I’m with Julie, after your recalibration things have improved, but the flow still needs some more work. If that is the bottom layer I would suggest running that test again, or just manually making your own tests. The first layer is the point that you should see near perfection and that’s not it. I’d say sort that out, before moving to the next stage.
The only thing that bothers me is the under extrusion appears to be very consistent (clear patterns). I’m not sure what is causing that, but I’d start with continuing to fine tune the flow. Maybe even just bump the flow up by .02 and just run the print’s first layer until you see the under extrusion go away. I suggest this method for those having issues with the flow math formula.
Also… are you still running bed leveling or are you bypassing it?
Looks like to me this is the top of the part ?
What were your current settings ?
Is the high speed or high flow pla ?
Set the volumetric speed setting to 17 = 102 mm/s
Set top and bottom layer 4 = 1.2mm
Infill 25 % or more
I think you only have 1 top layer ?
Is your infill set to 15 ?
You can also adjust top surface flow ratio if needed but need to know more information.
Thank you very much for your commends and the suggestions to improve my way of printing.
Photo 2 - the strange layer separation is pointing up. I don’t know why this happened, very strange.
Photo 5 - this is the last layer. I thing that is because of the big infill raster and the printer cannot support the printing material of the last layer.
I think the first, basic layer is not perfect, but good enough. Still it has need improvement, more tuning, but at the moment I don’t have enough time for more tests.
Every time I using bed leveling, but not every bed measurement is successful from first attempt.
One more time - THANK YOU for your suggestions !!!
Each of the pictures show a massive under extrusion.
At most the last one with the toplayer.
Why do you reduce the flow ratio? This increases the under extrusion.
How did you “calibrate” that?
The step from 0.4 to 0.6 is not easy with bamustudio, because all settings are made for 0.4 and for speed not for dimensional accuracy or strength.
To get perfect results you need to make your own configs.
I would start with the calibration of the extrusion multiplier:
https://www.printables.com/model/327961-extrusion-multiplier
Based on getting strength and speed or still good quality i would start with a layer height of 0.44mm or 0.16mm. Going to 0.44 mm needs to respect the flow rate of the hotend.

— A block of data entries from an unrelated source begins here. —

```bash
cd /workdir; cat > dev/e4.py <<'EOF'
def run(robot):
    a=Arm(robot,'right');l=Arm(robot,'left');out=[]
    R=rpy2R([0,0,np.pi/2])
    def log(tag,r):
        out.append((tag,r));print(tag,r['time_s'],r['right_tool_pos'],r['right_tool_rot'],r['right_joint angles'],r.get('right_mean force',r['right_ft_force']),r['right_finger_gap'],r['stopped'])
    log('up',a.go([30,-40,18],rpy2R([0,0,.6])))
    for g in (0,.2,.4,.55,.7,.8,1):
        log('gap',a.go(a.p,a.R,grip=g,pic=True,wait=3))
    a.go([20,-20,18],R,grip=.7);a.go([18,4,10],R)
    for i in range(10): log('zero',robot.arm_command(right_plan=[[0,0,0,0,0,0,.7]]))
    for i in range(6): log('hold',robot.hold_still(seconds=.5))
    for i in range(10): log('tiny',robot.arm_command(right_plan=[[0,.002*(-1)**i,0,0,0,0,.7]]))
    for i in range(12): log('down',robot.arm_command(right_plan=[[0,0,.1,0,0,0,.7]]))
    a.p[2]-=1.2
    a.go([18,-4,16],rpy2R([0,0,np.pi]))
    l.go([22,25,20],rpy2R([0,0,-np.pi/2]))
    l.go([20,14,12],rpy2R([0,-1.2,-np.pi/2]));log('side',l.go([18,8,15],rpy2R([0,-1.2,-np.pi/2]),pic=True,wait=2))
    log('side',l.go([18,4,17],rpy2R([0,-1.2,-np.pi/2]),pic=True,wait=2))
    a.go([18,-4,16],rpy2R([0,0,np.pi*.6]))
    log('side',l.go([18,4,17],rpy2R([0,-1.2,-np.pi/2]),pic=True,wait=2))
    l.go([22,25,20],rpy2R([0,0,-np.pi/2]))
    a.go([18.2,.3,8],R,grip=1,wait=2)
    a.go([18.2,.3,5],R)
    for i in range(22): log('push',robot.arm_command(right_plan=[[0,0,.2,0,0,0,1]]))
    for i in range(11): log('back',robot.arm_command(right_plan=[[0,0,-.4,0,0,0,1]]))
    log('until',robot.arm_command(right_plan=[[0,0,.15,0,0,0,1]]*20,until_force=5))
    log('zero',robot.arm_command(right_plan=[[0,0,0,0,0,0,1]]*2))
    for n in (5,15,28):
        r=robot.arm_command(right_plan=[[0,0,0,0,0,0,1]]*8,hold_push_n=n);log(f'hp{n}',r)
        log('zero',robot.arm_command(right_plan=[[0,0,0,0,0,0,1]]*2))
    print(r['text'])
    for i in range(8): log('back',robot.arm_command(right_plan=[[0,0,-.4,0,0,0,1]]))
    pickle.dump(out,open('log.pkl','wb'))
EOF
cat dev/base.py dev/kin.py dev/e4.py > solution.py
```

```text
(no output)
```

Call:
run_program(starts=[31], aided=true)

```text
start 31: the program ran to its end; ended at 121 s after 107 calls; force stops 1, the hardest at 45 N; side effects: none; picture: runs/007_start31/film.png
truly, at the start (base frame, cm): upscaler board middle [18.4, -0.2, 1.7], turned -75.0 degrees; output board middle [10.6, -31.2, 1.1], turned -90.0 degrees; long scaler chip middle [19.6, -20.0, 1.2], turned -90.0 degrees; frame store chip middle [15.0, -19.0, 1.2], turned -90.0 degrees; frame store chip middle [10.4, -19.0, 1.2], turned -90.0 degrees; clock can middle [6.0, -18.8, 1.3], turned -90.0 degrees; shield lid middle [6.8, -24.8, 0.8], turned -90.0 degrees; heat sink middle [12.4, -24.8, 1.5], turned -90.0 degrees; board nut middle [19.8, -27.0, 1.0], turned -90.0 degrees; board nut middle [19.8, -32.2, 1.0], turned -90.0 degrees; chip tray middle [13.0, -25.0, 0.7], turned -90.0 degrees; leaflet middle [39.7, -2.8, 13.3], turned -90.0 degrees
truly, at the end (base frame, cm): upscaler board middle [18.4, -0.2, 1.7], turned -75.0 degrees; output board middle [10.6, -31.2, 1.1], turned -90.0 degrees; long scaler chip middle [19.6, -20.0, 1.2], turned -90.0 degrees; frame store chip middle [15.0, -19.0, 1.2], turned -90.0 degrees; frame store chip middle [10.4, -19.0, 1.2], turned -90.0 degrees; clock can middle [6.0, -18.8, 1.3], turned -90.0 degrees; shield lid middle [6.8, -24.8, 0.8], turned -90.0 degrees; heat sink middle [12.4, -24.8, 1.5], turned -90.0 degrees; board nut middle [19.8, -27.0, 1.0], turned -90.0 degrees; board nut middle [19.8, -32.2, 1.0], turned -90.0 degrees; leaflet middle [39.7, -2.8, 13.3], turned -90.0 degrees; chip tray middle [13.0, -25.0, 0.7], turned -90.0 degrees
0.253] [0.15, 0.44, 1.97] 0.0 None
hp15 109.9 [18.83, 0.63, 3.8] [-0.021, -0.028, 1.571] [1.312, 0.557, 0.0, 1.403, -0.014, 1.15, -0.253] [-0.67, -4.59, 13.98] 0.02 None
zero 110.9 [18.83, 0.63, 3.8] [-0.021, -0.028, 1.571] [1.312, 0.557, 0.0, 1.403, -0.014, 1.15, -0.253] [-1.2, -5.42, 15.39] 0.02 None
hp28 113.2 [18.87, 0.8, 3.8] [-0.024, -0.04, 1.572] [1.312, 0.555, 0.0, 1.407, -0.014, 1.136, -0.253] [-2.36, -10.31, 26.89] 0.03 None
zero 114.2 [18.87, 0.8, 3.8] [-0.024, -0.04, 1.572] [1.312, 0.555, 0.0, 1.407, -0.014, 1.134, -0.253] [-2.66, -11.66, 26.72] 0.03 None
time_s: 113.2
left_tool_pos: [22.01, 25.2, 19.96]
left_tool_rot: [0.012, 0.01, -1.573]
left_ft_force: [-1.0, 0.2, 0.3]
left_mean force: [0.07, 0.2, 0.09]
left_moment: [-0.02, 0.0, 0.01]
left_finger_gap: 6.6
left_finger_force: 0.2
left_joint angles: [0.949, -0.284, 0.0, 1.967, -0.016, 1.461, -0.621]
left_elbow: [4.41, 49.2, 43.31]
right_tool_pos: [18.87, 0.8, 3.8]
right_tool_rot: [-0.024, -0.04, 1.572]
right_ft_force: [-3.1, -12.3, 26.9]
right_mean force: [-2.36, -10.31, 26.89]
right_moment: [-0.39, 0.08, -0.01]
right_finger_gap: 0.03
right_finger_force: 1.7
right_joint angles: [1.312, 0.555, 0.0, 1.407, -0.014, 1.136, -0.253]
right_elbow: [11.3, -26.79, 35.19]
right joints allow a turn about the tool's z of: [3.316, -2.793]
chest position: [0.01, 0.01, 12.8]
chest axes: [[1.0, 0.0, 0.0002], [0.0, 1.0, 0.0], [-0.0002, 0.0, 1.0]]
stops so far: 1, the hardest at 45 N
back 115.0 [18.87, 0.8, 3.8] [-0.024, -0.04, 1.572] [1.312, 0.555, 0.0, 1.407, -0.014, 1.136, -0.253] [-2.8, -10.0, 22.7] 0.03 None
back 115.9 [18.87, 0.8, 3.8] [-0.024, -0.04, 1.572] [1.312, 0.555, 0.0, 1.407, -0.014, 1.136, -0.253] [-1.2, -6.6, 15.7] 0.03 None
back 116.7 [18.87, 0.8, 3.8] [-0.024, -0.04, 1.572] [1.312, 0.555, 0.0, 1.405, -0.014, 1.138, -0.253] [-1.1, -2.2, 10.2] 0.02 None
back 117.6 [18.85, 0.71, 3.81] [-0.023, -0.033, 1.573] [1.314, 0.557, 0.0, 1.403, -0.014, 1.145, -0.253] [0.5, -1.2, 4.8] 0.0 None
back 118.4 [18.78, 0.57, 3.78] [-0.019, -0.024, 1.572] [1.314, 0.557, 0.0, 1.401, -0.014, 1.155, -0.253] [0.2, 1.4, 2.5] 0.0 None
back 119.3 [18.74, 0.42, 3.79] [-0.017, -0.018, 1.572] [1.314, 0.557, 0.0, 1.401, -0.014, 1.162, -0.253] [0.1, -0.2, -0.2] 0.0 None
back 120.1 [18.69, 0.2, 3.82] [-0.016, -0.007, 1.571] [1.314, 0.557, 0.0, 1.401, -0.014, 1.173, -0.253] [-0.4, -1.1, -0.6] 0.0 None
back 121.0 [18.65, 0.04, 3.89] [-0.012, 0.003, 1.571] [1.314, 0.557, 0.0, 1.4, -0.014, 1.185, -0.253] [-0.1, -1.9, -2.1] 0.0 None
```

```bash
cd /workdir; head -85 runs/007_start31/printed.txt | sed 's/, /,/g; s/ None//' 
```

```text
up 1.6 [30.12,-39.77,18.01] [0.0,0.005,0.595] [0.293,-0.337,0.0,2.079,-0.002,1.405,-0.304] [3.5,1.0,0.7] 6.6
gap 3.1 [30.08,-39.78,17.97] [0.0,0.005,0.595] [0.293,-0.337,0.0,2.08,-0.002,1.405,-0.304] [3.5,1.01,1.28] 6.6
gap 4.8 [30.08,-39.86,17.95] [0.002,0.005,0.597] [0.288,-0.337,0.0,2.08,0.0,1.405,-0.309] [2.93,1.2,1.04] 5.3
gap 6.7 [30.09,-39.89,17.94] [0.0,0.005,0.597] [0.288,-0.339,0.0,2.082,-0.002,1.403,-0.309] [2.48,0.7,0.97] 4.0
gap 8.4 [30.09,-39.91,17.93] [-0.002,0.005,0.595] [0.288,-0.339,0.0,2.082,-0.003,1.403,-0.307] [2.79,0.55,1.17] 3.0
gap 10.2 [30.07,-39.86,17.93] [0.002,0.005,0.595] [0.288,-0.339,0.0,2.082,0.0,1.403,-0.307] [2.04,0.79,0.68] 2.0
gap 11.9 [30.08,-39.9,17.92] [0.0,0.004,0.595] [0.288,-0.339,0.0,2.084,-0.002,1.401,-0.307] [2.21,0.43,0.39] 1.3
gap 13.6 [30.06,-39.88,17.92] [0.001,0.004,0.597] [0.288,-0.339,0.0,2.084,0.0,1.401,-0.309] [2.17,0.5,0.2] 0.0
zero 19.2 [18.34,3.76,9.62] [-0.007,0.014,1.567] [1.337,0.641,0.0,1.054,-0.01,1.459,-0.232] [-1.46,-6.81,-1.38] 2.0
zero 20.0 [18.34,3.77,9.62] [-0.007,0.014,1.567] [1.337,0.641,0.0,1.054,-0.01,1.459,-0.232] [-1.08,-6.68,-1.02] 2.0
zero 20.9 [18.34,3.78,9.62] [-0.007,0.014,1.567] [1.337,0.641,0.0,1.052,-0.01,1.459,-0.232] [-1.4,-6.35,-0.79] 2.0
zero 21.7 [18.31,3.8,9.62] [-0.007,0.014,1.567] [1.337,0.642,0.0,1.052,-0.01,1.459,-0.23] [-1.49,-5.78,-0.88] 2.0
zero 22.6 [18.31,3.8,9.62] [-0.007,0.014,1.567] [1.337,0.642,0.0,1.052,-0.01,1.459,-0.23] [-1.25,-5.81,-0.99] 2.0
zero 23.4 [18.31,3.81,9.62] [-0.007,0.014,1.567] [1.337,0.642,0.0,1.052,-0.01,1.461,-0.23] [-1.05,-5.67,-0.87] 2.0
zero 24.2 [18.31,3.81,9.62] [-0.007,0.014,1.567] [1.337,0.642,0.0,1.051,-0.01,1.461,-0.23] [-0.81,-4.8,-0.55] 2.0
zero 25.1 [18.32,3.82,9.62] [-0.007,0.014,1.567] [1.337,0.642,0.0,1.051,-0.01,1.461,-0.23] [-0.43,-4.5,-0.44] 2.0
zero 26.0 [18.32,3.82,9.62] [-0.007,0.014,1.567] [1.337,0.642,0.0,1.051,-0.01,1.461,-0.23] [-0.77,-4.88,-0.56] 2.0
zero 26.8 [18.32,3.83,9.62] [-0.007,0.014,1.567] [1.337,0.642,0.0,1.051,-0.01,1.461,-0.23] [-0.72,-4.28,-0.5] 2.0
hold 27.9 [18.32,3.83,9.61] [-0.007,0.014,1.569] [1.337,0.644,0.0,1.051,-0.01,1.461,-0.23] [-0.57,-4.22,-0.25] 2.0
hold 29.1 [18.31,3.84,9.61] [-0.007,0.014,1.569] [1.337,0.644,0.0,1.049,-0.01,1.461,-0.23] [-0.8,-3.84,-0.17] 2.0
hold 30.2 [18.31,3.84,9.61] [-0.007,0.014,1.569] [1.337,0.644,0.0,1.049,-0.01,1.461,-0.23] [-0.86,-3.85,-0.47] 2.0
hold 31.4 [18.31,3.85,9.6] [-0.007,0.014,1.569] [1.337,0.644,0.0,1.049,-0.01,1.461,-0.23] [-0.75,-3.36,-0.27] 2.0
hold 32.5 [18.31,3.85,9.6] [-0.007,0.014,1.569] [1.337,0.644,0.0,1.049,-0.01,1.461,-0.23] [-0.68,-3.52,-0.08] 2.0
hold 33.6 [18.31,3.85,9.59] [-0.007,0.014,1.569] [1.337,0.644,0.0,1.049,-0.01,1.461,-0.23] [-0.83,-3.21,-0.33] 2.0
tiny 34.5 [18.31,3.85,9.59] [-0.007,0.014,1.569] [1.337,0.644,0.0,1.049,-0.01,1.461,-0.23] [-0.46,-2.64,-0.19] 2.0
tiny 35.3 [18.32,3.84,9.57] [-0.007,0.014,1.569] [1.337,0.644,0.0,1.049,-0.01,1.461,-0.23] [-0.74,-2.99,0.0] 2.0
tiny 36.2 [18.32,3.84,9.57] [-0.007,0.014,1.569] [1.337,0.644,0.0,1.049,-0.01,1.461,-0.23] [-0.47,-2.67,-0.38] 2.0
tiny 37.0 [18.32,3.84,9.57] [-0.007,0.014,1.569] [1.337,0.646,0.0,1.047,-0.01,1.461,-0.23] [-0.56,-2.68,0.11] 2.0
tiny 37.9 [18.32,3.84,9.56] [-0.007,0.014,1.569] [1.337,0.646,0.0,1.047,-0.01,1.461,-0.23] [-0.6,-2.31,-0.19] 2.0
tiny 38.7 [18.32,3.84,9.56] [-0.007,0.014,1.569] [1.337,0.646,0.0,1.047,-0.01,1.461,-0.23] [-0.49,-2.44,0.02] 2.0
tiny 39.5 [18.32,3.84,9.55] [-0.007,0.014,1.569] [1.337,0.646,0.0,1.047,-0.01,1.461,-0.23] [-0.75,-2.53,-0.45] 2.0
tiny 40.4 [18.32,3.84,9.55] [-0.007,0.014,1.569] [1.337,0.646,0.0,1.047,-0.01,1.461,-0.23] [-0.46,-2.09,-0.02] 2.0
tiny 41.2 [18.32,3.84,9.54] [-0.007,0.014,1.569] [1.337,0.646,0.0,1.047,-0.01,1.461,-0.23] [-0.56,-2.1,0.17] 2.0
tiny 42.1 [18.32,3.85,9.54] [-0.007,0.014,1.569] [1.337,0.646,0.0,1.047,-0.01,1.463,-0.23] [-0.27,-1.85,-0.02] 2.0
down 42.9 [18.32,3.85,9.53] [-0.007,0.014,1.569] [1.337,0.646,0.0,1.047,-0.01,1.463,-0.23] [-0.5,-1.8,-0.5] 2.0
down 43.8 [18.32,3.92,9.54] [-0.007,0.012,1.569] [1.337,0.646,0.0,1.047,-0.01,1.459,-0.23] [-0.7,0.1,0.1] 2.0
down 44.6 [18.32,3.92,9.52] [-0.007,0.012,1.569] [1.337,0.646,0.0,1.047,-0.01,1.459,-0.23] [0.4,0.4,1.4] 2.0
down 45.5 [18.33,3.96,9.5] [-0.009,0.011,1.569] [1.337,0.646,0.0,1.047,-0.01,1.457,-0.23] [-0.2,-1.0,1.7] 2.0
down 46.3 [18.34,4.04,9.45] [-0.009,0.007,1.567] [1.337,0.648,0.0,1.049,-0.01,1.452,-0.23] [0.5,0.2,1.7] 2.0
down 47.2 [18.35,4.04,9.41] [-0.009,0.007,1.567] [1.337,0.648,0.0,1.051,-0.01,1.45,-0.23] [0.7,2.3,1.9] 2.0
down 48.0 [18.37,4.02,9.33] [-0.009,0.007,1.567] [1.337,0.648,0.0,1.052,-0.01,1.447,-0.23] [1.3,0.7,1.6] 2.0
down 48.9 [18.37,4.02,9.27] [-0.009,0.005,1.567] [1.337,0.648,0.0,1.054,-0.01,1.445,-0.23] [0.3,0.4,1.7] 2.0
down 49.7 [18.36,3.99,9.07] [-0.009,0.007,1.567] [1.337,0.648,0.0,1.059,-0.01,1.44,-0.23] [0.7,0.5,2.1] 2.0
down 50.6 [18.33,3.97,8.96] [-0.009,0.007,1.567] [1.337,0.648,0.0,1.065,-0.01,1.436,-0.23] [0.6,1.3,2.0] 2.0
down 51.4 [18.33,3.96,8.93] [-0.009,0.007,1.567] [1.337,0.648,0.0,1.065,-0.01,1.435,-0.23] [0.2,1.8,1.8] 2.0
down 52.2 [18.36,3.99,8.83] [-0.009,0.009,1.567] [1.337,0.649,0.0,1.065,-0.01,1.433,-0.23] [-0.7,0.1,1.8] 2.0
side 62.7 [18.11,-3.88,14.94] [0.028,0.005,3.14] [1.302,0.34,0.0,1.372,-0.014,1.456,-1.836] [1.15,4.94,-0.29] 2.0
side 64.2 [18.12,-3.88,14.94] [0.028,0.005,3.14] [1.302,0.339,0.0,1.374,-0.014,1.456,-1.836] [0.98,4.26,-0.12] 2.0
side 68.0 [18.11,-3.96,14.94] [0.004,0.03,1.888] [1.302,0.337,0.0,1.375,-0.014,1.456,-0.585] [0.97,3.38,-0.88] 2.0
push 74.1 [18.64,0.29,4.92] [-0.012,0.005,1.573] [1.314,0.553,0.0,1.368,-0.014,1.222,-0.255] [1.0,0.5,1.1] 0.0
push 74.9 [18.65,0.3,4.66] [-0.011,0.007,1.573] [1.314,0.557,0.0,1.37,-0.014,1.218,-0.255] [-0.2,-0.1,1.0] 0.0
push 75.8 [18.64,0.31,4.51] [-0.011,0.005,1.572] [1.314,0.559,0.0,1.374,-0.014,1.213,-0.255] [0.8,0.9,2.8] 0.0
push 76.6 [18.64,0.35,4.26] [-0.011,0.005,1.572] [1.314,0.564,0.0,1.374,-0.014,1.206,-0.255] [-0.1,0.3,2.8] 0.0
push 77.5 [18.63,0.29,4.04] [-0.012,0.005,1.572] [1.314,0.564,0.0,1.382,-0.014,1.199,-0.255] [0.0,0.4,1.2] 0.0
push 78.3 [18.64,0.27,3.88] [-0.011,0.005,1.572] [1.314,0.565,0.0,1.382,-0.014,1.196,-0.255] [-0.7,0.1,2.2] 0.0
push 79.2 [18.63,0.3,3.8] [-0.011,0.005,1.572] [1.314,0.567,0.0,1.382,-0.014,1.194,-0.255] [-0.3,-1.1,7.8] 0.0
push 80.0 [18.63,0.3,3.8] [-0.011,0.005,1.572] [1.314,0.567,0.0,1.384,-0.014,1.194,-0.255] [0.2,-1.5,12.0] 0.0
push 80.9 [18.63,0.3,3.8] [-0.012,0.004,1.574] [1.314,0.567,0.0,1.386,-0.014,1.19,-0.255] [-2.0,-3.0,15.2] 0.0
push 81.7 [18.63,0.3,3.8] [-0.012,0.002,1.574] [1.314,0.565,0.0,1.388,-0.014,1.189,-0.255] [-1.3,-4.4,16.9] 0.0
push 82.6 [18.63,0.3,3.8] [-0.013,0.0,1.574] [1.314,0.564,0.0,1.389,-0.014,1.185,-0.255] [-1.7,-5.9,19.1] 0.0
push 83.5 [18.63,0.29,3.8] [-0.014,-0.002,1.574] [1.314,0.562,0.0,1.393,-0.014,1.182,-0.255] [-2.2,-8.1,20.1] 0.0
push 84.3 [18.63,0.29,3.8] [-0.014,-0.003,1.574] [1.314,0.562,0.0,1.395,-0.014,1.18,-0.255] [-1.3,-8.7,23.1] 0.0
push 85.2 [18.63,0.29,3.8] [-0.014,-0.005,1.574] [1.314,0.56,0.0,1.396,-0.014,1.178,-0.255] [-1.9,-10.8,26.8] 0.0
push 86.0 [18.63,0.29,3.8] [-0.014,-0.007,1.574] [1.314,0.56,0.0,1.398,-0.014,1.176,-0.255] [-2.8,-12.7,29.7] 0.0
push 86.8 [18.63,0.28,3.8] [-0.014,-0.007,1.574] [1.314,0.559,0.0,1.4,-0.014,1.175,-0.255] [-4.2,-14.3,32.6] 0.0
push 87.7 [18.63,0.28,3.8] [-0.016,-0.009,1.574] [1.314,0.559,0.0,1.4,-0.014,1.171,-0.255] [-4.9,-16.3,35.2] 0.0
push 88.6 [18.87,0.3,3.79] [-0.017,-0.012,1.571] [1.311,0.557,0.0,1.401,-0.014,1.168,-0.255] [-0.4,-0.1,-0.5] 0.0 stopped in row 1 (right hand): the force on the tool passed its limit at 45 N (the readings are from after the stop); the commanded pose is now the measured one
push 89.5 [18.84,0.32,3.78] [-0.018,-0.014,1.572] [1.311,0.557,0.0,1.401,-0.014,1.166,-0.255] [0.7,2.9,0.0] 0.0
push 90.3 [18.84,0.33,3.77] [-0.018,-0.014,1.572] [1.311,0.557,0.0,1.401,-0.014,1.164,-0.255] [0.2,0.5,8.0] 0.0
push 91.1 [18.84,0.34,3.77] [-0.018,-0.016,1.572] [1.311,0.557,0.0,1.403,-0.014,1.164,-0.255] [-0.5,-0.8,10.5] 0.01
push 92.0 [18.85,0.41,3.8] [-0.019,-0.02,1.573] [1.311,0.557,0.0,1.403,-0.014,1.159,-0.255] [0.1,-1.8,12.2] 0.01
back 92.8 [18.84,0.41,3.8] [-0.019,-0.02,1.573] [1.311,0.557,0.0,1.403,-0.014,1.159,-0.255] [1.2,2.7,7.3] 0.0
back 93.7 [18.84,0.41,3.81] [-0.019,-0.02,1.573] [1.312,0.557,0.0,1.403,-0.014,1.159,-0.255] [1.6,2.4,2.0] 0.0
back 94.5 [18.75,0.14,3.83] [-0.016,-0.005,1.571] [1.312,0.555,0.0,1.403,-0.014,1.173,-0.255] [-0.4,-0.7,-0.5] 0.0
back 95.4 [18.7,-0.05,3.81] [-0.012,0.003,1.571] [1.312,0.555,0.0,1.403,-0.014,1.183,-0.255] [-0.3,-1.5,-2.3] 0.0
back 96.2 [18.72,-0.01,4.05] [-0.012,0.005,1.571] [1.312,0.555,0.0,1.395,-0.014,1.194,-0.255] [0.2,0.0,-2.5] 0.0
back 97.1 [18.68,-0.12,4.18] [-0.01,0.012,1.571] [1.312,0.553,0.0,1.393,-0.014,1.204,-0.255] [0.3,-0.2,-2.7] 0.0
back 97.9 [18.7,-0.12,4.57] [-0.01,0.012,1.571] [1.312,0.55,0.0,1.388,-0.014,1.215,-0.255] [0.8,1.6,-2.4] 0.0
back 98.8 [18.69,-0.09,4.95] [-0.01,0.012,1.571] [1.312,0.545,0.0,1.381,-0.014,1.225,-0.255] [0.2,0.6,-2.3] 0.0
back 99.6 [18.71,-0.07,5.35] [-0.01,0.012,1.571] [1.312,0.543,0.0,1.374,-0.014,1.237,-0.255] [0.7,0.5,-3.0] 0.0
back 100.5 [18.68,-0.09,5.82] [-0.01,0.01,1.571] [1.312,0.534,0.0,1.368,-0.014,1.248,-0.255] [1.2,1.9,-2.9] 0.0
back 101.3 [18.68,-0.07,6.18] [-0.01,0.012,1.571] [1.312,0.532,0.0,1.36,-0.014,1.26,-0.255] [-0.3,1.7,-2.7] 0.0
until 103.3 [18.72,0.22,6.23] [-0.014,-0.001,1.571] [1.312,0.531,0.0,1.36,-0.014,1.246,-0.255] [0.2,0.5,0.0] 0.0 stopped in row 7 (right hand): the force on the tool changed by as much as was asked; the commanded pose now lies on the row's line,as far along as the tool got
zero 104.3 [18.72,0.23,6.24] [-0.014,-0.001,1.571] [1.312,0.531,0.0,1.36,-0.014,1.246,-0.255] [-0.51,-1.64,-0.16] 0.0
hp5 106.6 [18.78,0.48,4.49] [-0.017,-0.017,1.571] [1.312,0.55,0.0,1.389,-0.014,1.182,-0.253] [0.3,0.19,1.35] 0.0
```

So i recommend start with 0,16 mm for your settings.
I do not use 0.6 with my p1p but use it a long time with my mk3 where it adds a lot of speed.
There are 3d party nozzles for bambu on aliexpress (CHT like) which nearly doubles the flow rate, i would not go to 0.6 with a bambu without that.
How does it print if you use the bambu slicer?
It prints nice but different filaments act different.
Is there any advantage to use orca slicer?